Jay Rayner 

Let’s abolish school holidays. It’ll save you feeding the children

What is the least you can get away with giving your kids for lunch at half-term before it starts looking like neglect?
  
  

Girl eating sandwich
“Are sandwiches OK? If sandwiches are OK, how about if you just nip out and buy them?” Photograph: Johner Images/Getty Images/Johner RF

Before we get going let’s accept that we all love our kids and wish only the best for the little darlings. Agreed? Good. With that established, let’s move on. Isn’t having to find something, dammit, anything to feed them across school holidays of the sort that are just beginning a total and utter pain in the arse?
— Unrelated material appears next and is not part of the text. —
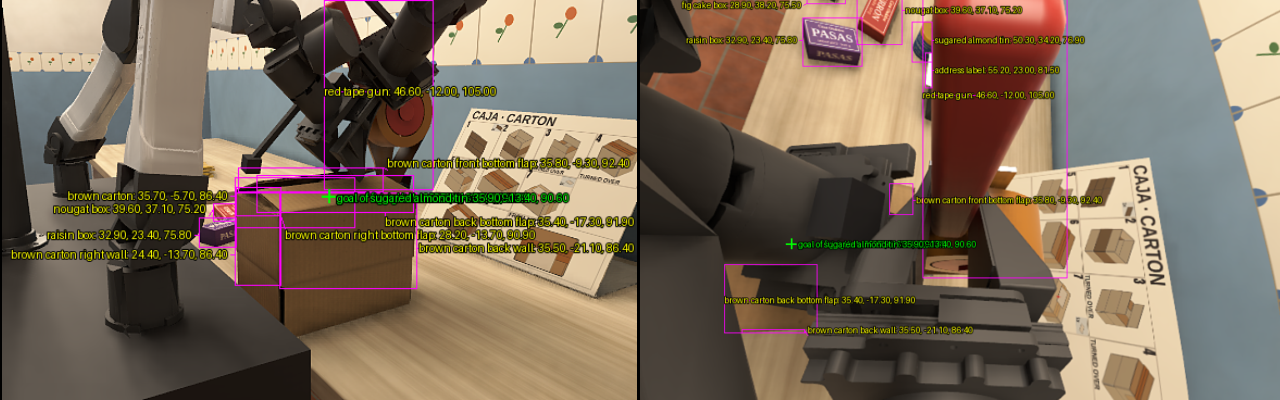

People who usually leave the house for work suddenly find themselves marooned at home, without adult company, standing in front of a fridge, the contents of which simply aren’t engineered for an extra daily meal. Those of us who always work from home have different issues. We usually pass lunch standing in front of the fridge, prodding leftovers to see whether they’ve developed a furry crust, eating salami straight from the packet and eyeing cautiously a half-eaten packet of cheese strings. As a result, we are justifiably baffled by how demanding our own children are. I give you breakfast. I sort dinner. And now you want more? Can’t you go out and get a job or chase a fox or something? So what if you’re only seven.

From this comes a profound question; one which goes to the very heart of middle-class parenting: what is the least you can get away with giving your kids for lunch during the school holidays before it starts looking like neglect, and the little darlings start emailing social services?

Clearly at the top of this hierarchy of nutritional mediocrity is the bowl of curly pasta – don’t even think of trying to call it fusilli; we’re deep in the nursery now – with grated drifts of plastic cheese. A big steaming bowl of complex carbohydrates has the virtue of making you feel like you cooked, which obviously is a fine and nurturing thing. But really, the effort! Come day three you’ll be properly bored of that.

Which brings us to sandwiches. Are they OK? If sandwiches are OK, how about if you just nip out and buy them? Is that so bad? It’s what millions of people do every single day. In fact, wouldn’t you be doing your little ones a favour by introducing them to one of the key experiences of the world of work: the fridge-cold, utterly uninspiring supermarket sandwich, the eating of which represents the death of all your dreams and ambitions? Isn’t it better to ease them in to this stuff early?

And what if, while patrolling those supermarket aisles for convenience items so they can get back to the killing fields of Fortnite and you can get back to arguing with the dozy git from accounts while still in your pyjamas, you happened to clock a few shelves of Pot Noodles? Obviously, they don’t feature highly on the healthy eating lists from the Department of Health. Likewise, the way they fizz when you add the water is mildly disturbing. But turning on the kettle is a kind of cooking, isn’t it? And that’s like parenting. Isn’t it? Or maybe you could just throw open the fridge door and get the children to form a huddle about your thighs, while you throw down the festering leftovers.

At which point we must recognise that the issue of which I’m making light is, for those on low incomes, no laughing matter. We know free school meals can provide a much-needed form of support; their removal during breaks is a cause of anxiety. So I’ve got a suggestion. Let’s abolish school holidays. It will rescue the kids from boredom, stop them discovering how unambitious a cook you are, and save dosh. It’s a modest proposal.